TAIPEI - Jutaan warga Taiwan pergi ke tempat pemungutan suara pada Sabtu (13/1) ini untuk memilih presiden di tengah ancaman dari Tiongkok bahwa pemilihan pemimpin yang salah dapat memicu perang di pulau yang memiliki pemerintahan sendiri tersebut.

Beijing mengecam kandidat terdepan Lai Ching-te, wakil presiden saat ini, sebagai seorang "separatis" yang berbahaya pada hari-hari menjelang pemungutan suara, dan pada malam pemungutan suara, kementerian pertahanannya berjanji akan "menghancurkan" setiap langkah menuju kemerdekaan Taiwan.

Komunis Tiongkok mengklaim Taiwan yang memiliki pemerintahan sendiri, yang dipisahkan dari daratan oleh selat sepanjang 180 km (110 mil), sebagai wilayahnya, dan mengatakan pihaknya tidak akan mengesampingkan penggunaan kekuatan untuk mewujudkan "unifikasi", bahkan jika konflik tampaknya tidak akan terjadi dalam waktu dekat. .

Pemungutan suara dimulai pada pukul 8.00 pagi di hampir 18.000 tempat pemungutan suara di seluruh pulau, hampir 20 juta orang berhak memberikan suara.

Di sebuah sekolah di Taipei, profesor Karen yang berusia 54 tahun adalah orang pertama yang memasuki TPS .

"Saya melihat ke dalam kotak suara dan merasa belum pernah segembira saat ini, karena saya yakin ada satu kandidat yang bisa membawa harapan bagi masa depan Taiwan," katanya kepada AFP.

Seorang pensiunan berusia 70 tahun bermarga Liu tiba lebih awal di sebuah sekolah dasar di Kota New Taipei, tempat yang sama di mana Presiden saat ini, Tsai Ing-wen, akan memberikan suara.

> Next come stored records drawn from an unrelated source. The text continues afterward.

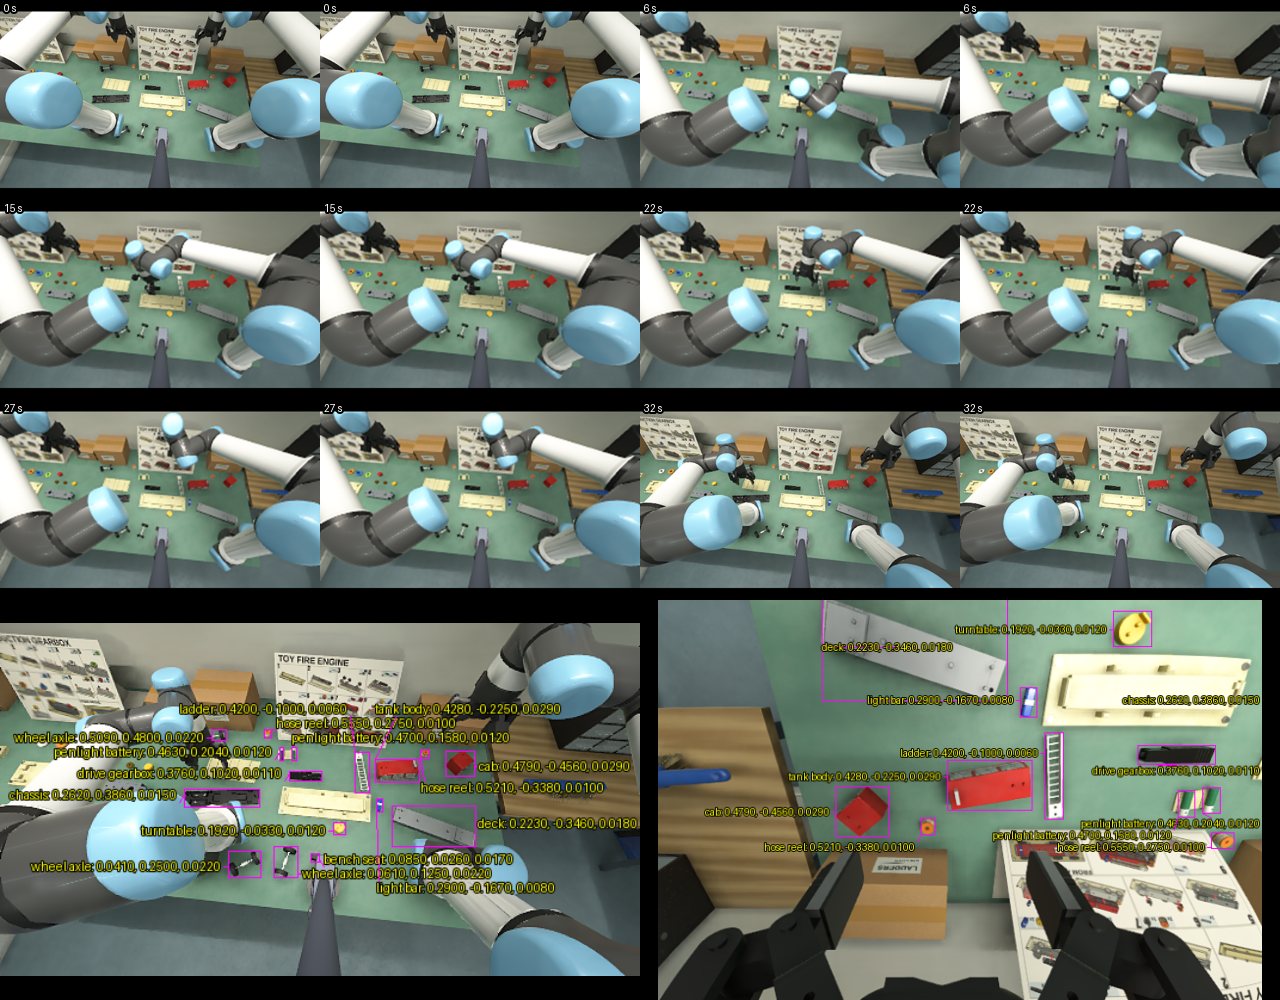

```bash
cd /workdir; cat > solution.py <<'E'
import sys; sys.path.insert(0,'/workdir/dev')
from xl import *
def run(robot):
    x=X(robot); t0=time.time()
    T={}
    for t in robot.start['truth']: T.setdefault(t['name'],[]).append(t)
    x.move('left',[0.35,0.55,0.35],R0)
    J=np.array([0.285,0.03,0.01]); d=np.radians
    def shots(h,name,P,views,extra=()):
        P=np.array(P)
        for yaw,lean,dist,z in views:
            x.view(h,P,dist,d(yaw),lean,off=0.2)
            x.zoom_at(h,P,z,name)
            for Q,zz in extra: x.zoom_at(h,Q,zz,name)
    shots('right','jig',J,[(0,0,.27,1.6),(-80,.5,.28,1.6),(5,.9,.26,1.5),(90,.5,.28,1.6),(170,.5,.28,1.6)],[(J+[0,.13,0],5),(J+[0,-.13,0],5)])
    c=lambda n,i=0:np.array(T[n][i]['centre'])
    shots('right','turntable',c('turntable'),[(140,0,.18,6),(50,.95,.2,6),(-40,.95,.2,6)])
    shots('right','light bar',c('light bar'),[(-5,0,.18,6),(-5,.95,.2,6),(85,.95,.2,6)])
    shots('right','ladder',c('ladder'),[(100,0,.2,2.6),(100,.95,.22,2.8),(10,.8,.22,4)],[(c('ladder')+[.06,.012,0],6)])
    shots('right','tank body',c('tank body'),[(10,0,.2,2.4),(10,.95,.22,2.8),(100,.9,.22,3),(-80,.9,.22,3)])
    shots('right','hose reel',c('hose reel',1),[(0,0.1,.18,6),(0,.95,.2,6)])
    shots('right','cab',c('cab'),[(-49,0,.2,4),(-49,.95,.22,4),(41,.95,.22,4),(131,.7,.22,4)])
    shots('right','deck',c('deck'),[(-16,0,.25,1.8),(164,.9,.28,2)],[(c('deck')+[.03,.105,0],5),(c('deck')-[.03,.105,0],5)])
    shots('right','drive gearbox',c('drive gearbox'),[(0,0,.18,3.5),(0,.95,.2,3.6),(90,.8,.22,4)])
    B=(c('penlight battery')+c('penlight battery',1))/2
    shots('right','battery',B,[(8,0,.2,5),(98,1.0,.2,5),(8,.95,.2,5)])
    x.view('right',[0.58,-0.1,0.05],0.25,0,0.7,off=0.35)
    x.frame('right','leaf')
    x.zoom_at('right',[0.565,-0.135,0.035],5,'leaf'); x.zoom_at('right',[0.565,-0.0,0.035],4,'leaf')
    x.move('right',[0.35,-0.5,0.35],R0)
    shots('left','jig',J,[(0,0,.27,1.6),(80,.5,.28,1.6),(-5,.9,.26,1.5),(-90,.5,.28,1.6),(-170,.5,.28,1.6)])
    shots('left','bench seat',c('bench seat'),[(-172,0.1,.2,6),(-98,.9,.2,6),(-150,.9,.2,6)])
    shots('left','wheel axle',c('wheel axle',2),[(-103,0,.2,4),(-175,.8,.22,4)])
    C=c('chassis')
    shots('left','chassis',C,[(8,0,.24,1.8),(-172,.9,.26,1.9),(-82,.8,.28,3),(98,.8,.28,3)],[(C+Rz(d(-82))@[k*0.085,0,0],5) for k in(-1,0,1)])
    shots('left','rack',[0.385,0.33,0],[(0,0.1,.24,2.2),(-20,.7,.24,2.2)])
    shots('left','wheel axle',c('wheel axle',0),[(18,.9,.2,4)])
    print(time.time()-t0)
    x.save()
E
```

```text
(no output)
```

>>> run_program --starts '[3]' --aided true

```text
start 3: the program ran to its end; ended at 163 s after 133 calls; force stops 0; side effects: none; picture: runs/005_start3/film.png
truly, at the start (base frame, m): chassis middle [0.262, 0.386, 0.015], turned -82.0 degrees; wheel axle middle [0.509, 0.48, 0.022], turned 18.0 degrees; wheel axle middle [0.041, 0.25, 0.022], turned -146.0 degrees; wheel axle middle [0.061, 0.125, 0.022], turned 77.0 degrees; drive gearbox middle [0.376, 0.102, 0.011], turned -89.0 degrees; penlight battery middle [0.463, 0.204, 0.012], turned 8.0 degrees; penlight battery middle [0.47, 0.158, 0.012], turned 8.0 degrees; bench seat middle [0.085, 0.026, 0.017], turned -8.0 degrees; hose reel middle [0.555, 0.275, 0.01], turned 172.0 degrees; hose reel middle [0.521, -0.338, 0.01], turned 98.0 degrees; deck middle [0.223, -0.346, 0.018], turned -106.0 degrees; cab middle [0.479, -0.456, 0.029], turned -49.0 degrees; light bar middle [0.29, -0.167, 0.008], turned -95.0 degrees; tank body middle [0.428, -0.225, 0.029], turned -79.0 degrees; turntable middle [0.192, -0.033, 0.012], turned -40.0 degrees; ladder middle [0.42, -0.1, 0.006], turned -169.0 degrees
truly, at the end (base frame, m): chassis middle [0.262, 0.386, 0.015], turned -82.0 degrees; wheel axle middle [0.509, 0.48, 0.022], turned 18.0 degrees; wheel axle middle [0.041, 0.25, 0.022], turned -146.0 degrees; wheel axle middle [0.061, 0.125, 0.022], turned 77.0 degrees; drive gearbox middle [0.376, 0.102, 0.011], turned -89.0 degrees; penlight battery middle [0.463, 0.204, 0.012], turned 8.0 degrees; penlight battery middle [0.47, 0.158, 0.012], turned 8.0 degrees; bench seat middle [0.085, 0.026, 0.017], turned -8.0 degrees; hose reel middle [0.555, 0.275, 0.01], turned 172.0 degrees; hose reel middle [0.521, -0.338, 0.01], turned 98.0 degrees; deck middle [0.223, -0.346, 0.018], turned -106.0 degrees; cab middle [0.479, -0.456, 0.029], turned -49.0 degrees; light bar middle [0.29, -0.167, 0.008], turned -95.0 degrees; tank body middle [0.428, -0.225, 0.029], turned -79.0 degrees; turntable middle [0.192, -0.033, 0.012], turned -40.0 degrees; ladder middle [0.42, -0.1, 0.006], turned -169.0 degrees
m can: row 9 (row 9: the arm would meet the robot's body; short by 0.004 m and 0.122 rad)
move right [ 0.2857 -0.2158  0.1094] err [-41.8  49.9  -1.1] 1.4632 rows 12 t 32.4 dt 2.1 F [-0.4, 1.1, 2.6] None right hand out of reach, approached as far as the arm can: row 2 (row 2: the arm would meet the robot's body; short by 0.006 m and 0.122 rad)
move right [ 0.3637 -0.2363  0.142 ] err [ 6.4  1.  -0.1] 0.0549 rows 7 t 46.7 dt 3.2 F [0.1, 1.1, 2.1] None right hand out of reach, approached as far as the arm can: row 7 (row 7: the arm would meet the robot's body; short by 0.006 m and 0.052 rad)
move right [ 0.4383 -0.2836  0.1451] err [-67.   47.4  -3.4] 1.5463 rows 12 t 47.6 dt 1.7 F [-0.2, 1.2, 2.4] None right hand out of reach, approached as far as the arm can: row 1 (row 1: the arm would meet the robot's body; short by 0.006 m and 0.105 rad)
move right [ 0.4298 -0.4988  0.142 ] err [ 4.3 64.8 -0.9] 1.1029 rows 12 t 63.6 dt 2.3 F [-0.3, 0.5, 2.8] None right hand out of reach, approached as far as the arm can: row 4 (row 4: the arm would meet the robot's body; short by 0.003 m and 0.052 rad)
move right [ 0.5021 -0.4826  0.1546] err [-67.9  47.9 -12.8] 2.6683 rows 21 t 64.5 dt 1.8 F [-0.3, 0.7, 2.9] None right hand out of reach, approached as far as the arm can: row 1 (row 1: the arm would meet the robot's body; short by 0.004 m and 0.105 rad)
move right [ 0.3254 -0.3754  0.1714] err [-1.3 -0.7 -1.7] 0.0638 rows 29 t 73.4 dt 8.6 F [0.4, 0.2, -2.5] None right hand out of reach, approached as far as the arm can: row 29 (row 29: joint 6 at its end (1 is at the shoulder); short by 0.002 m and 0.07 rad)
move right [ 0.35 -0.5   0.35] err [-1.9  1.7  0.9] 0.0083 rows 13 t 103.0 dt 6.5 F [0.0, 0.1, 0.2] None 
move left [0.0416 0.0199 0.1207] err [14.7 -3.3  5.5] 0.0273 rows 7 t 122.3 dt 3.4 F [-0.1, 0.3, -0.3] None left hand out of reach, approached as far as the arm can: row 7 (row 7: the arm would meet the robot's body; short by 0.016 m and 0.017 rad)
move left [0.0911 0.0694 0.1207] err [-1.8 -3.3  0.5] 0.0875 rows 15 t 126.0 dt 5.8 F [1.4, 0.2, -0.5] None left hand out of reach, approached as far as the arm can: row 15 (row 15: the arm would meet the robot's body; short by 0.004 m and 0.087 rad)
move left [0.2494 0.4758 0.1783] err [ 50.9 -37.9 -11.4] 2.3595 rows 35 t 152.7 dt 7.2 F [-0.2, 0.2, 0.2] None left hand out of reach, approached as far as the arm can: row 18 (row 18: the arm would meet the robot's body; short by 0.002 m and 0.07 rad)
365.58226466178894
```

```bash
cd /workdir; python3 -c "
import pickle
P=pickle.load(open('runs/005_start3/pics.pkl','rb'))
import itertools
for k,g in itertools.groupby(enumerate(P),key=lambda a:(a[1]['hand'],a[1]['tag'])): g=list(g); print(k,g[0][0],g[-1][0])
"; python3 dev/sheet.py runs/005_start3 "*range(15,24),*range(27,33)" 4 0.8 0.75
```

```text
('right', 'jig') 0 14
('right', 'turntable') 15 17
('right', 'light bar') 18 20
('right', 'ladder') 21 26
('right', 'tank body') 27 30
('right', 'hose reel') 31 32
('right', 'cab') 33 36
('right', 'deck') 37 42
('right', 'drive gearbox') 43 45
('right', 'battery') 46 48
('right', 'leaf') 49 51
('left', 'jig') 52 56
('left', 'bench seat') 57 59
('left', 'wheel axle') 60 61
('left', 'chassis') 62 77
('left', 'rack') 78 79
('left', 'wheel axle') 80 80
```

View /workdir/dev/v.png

"Saya berharap pemerintahan berikutnya akan melakukan hal yang sama seperti pemerintahan saat ini," katanya.

Taiwan memiliki undang-undang pemilu yang ketat pada hari pemungutan suara dalam mempengaruhi pemilu yang secara efektif mencegah media bertanya kepada pemilih tentang pilihan spesifik mereka.

Hasil pemilu diperkirakan akan diperoleh pada Sabtu malam, dan hasilnya akan diawasi secara ketat oleh Beijing hingga Washington - mitra militer utama Taiwan - ketika kedua negara adidaya tersebut berebut pengaruh di wilayah yang sangat strategis dan penting ini.

Selama kampanye yang riuh, Lai dari Partai Progresif Demokratik (DPP) menyatakan dirinya sebagai pembela cara hidup demokratis Taiwan.

"Setelah saya terpilih sebagai presiden, saya akan terus menempuh jalan demokrasi dan perdamaian. Saya akan mendukung kelompok kebebasan dan demokrasi internasional," kata Lai pada rapat umum terakhirnya pada Jumat.

Lawan utamanya, Hou Yu-ih dari partai oposisi Kuomintang (KMT), lebih menyukai hubungan yang lebih hangat dengan Tiongkok dan menuduh DPP memusuhi Beijing dengan pendiriannya bahwa Taiwan "sudah merdeka".

Hou mengatakan pihaknya akan meningkatkan kesejahteraan ekonomi, sambil menjaga hubungan yang kuat dengan mitra internasional, termasuk Amerika Serikat.

Taiwan melarang penerbitan jajak pendapat dalam waktu 10 hari setelah pemilu, namun pengamat politik mengatakan Lai yang berusia 64 tahun diperkirakan akan memenangkan kursi teratas, meskipun partainya kemungkinan besar akan kehilangan mayoritas di parlemen.

Persaingan ini juga ditandai dengan bangkitnya Partai Rakyat Taiwan (TPP) yang populis, yang pemimpinnya Ko Wen-je mendapat dukungan dengan tawaran anti-kemapanan "jalan ketiga" untuk keluar dari kebuntuan kedua partai.